A Japanese automaker in the Big Three? The concept would cause many Detroiters to hyperventilate. But then again, is it more odd than a German company in the No.3 spot?

The question arises as Toyota sales approach those of the Chrysler Group in the U.S. Toyota came closest in September, when less than 2% of market share separated them. Chrysler, largely through 0% financing incentives, widened the gap in October, but many believe Toyota has the momentum and product lineup in 2002 that Chrysler lacks, making it but a matter of time.

Asked about the possibility of being passed by Toyota, Dieter Zetsche, Chrysler Group president, tells WAW: “First of all, I don't think it will happen. Secondly, we certainly would not do anything stupid if it were to happen.”

The concept of replacing Chrysler in a “new” Big Three doesn't sit any better with Toyota President Fujio Cho. “Simply put, I'm annoyed by that view,” Mr. Cho says, responding to the suggestion that the switch-up could prompt a patriotic backlash against foreign automakers.

The Big Three, says Mr. Cho, should be an idea rather than an actual standing, and always will mean General Motors Corp., Ford Motor Co. and the Chrysler Group. “The Big Three represents the three survivors of a good, long competition.”
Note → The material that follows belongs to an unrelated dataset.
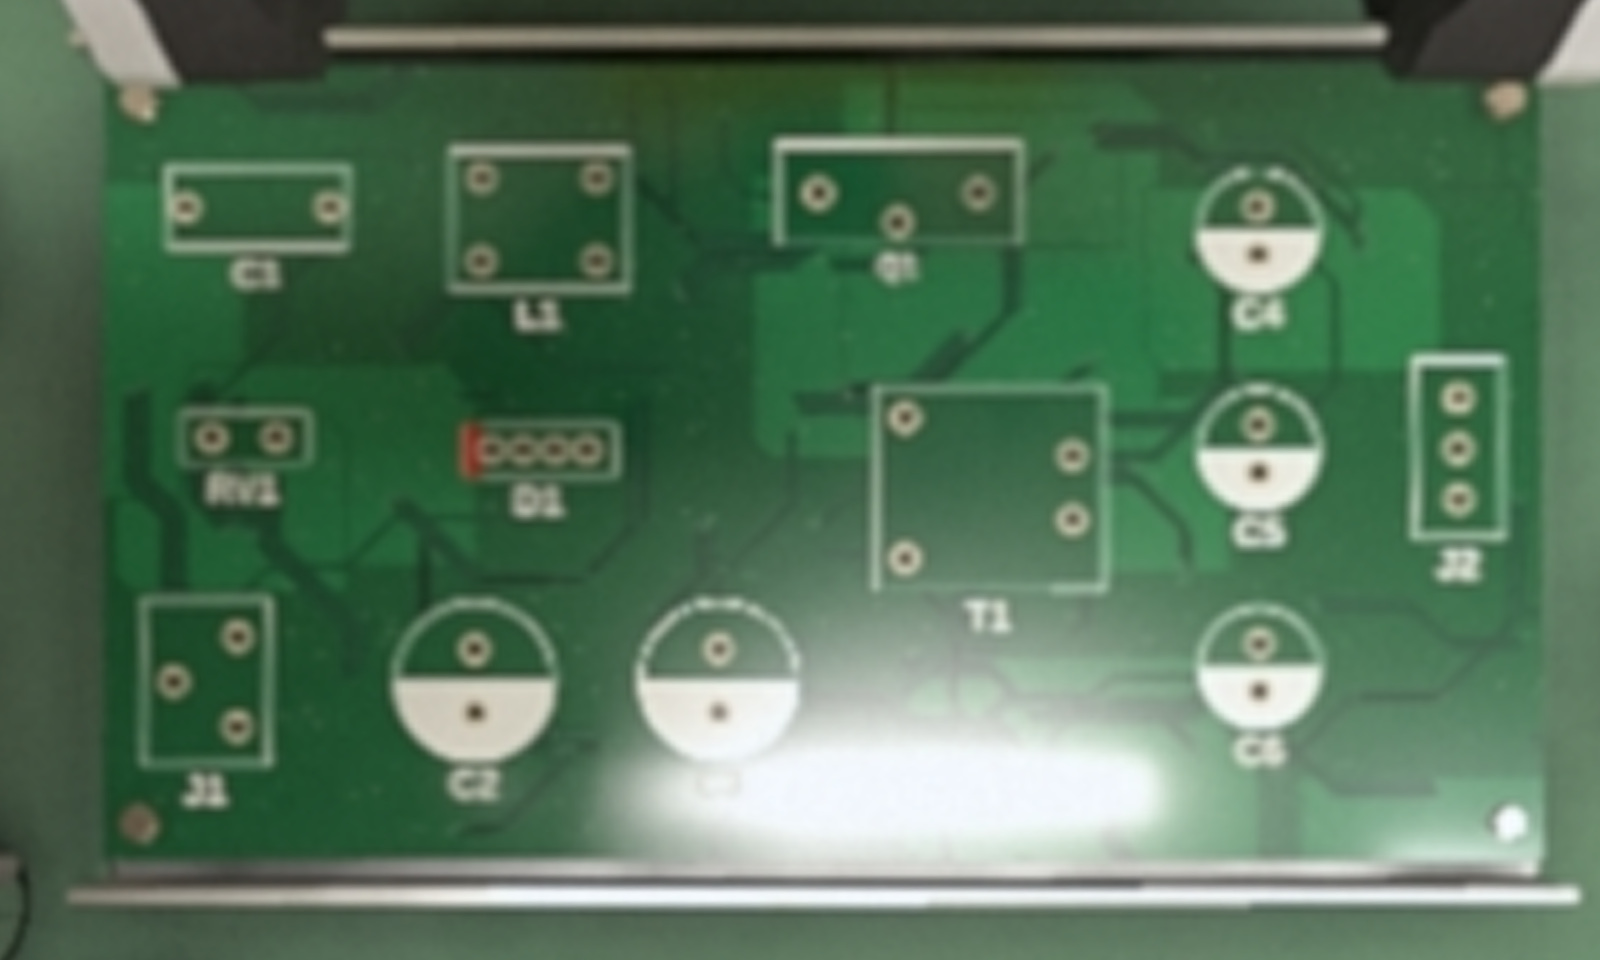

Toyota, he says, has not been gunning for the No.3 spot. “Of course, we will make every effort in sales, marketing and production, and if this puts us in the top three, don't blame us.”

James E. Press, chief operating officer at Toyota Motor Sales U.S.A. Inc., says he isn't worried about a consumer backlash. “We're not trying to be an opportunist or take advantage of their (Chrysler's) situation.”

After all, Mr. Press points out, DaimlerChrysler overthrew Toyota after 20 years as the No.1 selling internationally owned auto company in the U.S. “We lost that title to DaimlerChrysler some years ago.” Beating Chrysler now would return Toyota to the status of the top-selling internationally — not domestically — owned company in the U.S.